UPDATED 17:11 EST / NOVEMBER 21 2019

CLOUD

Focus for Kubernetes in 2020 will be on simplification and company contributions

When Dan Kohn, executive director of the Cloud Native Computing Foundation, declared this year that Kubernetes had “crossed the chasm,” he had the data to back it up.

According to the CNCF’s “Project Journey Report,” 1,704 companies have participated in solutions for the container orchestration tool, represented by 24,000 information technology professionals who have made more than 1 million contributions to date.

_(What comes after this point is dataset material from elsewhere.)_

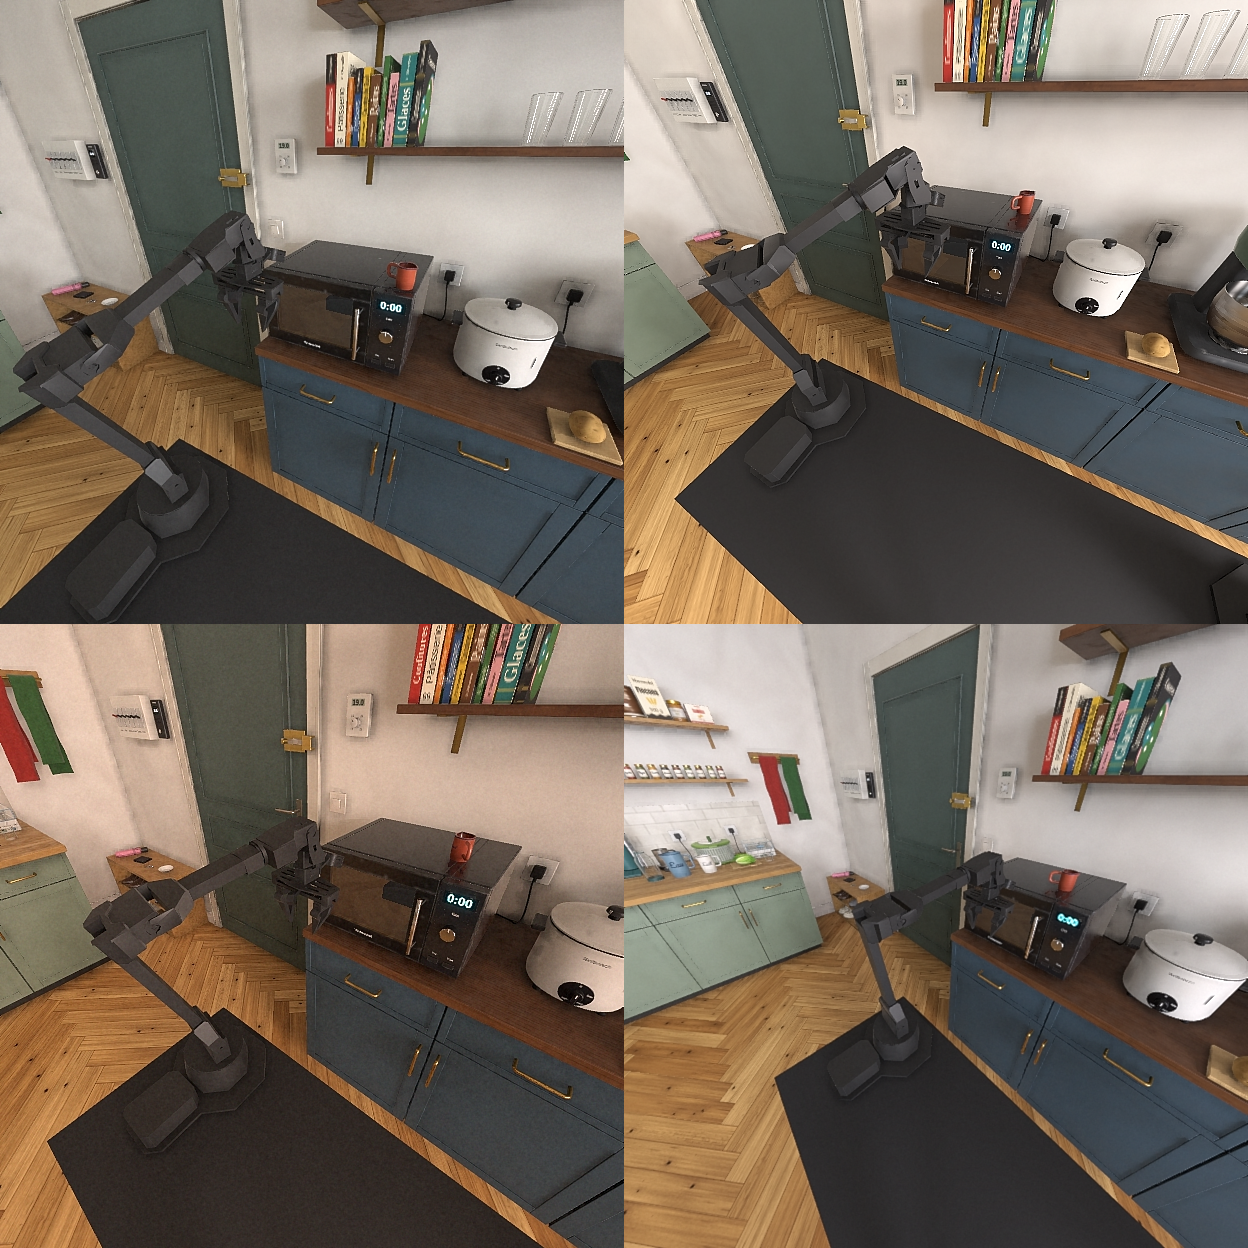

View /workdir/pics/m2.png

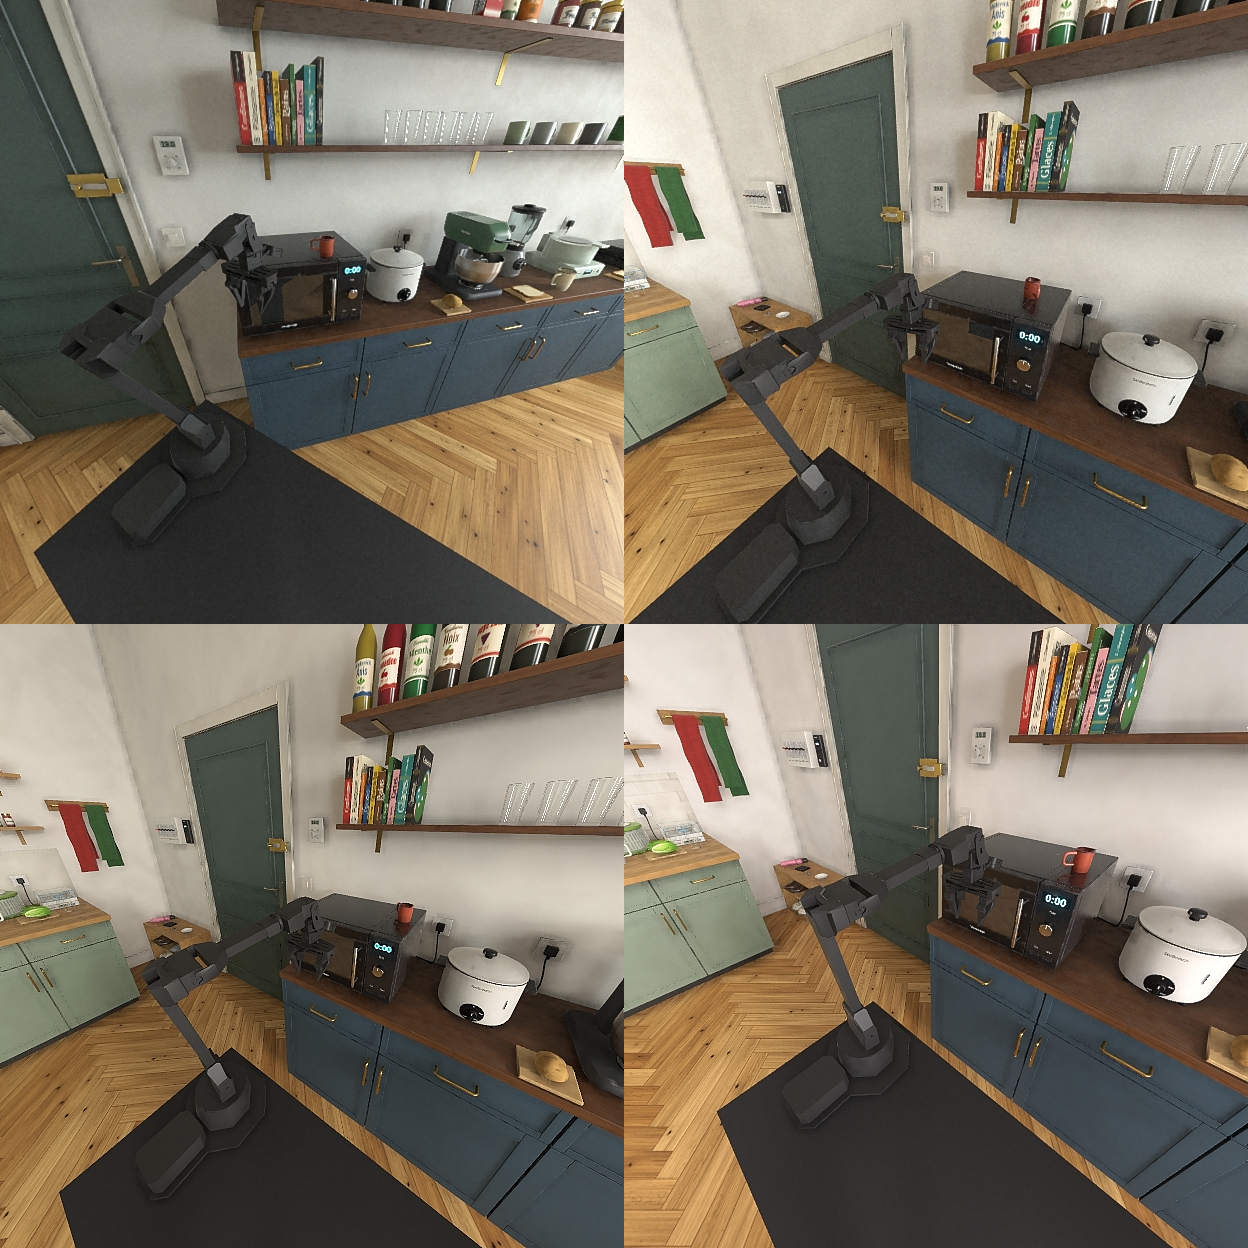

That’s an impressive start for a technology that was initially released only five years ago, but what’s in store for 2020?

“It’s all about the data,” said Justin Warren, co-host of theCUBE, SiliconANGLE Media’s mobile livestreaming studio, during the KubeCon + CloudNativeCon conference in San Diego. “We’ve seen a lot of evolution in stateful sets and being able to manage state-based data within the Kubernetes ecosystem. But, there’s still a lot of very hard work on these quite hard problems to make it look simple.”

Warren was joined by co-hosts Stu Miniman and John Troyer and they discussed the key factors expected to influence Kubernetes in the coming year, including new tools for the platform and participation by major firms (see the full interview with transcript here).

Build cars, not engines

The need for simplification appears to be driving new releases within the cloud-native community. In February, Rancher Labs Inc. introduced k3s as a “lightweight” Kubernetes distribution designed to address demand for easy-to-manage clusters.

“Simplification is going to be an issue; it has to happen,” Troyer said. “At the end of the day, we need more things on top of the platform. People are still building engines, and I want them to build cars because not everybody can build the engine.”

The other factor influencing the Kubernetes ecosystem has been the involvement of major companies and developers who now contribute to open-source projects as a part of their jobs. The CNCF report indicated that the top two contributing companies — Google Inc. and Red Hat Inc. — accounted for 35% of Kubernetes contributions.

“It used to be that open-source was something that people just contributed to,” Miniman noted. “Now, the majority of people that contribute to open source do it as part of their job. It is often companies that are behind the scenes pushing people and dollars into these projects.”